楡男

一億人の腹痛と辞書と毛虫とオレンジと

デジタルカメラを買いまして、写真の練習しに行くかとカメラ持って外に飛び出したんですけど、なんかばつがわるくて、持ってはいけないものを持って歩いてるような、小さい頃に夜更かししたような、へんな静かな興奮と動揺があって、たとえるなら万引きした後の気持ちってこんな感じなのだろうかと想像して、なにか身に余るものを・分不相応なものを身につけているような気分になった。まあそれなりに高かったので。

それだけじゃない。被写体にカメラを向けるということは、これはもう逃れようもなく「写真を撮る」という行為をばばんと打ち出してしまってるわけで、どう控えめに見てもそのとき自分は傍観者というより能動的になにかをなすものだ。いや写真を撮るということの一環には見ることが含まれており、写真を撮る者はそれゆえ傍観者だと考えることも一応できる。だけどファインダーを覗き込みカメラを構えて、どっからどう見てもこれから写真を撮るというかたちを示したうえで、それでもなお「なにもしてない傍観者」を決め込むなんて、無理がある。
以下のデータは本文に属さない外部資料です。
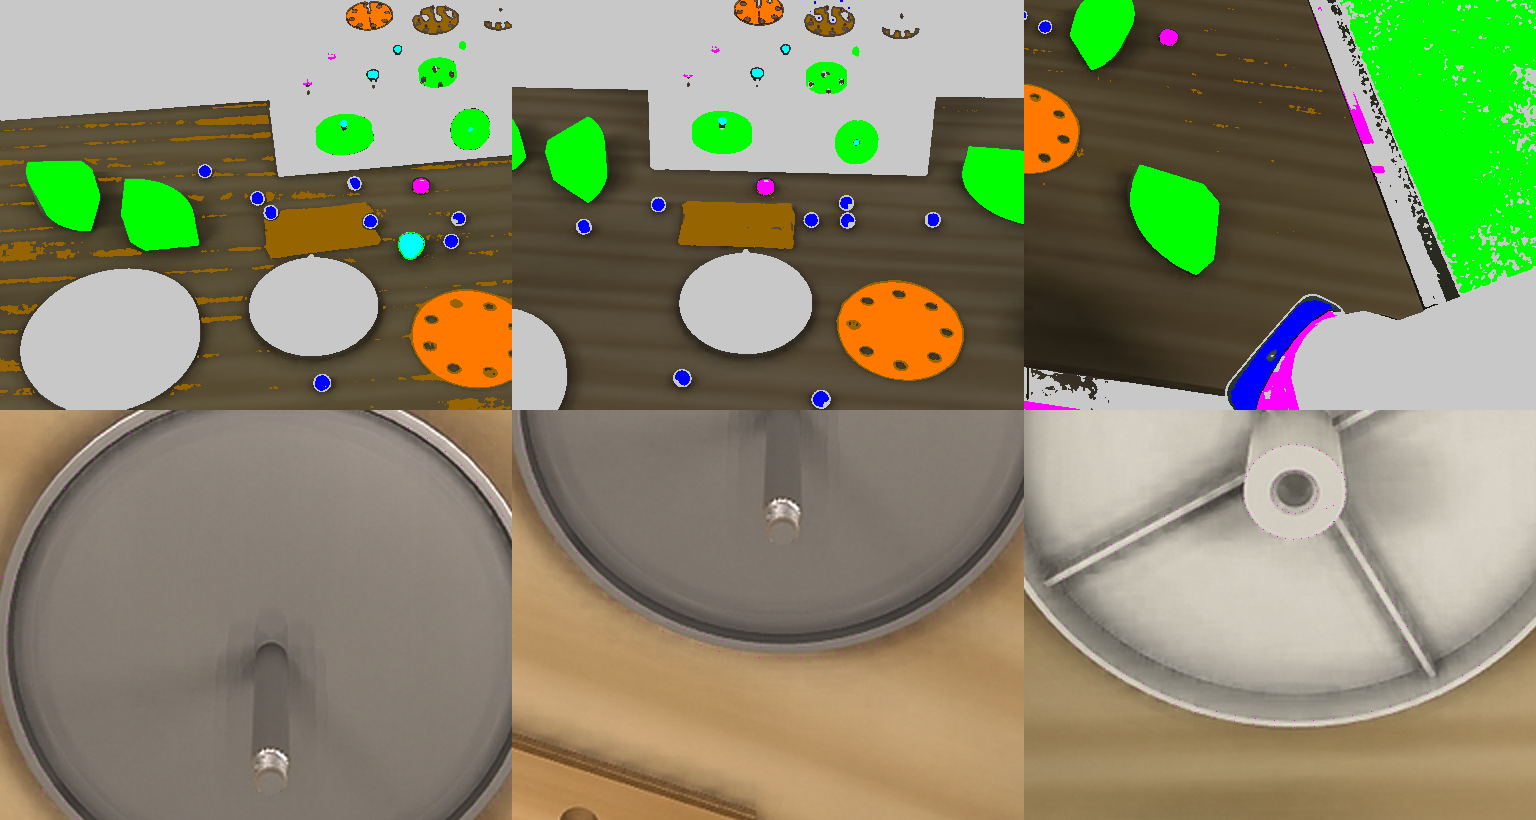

いやおおげさだ。写真とってる人ぐらいどこにだっているし。それを見て「写真とってるなー」くらいは思うだろうが、それだけだ。何を恐れているんだろう。そういうふうに考えれば、困ったことは何もないように思えてくる。

僕はほんとは誰でもありたくないんだ。誰にも注意を向けられずに背景の裏を散歩していたい。部屋の隅を停止したまま終わりたい。あるいはスライドして、僕はほんとは価値がない人間なんだ。金を出して何かを楽しんだり、人からなにか奪ってまで自分の目的を果たしたりなど、するように定められていない人間なんだ。こう書き出してみると、いかにも心理学的病理という感じ。病気と診断して治療にあたるもよし、煮てよし焼いてよし逆上がりでさかさま世界。ま、そういう性向といっちょつきあってみるために導入したのがこのカメラだってのも事実の一端なので、文句はいいませんけど(?)。

しかしまあ自分の状況とからめてモノを語るのは……。悪くないけど子供っぽい感じもするね。読み手にとってどう見えてるかはわからないけど。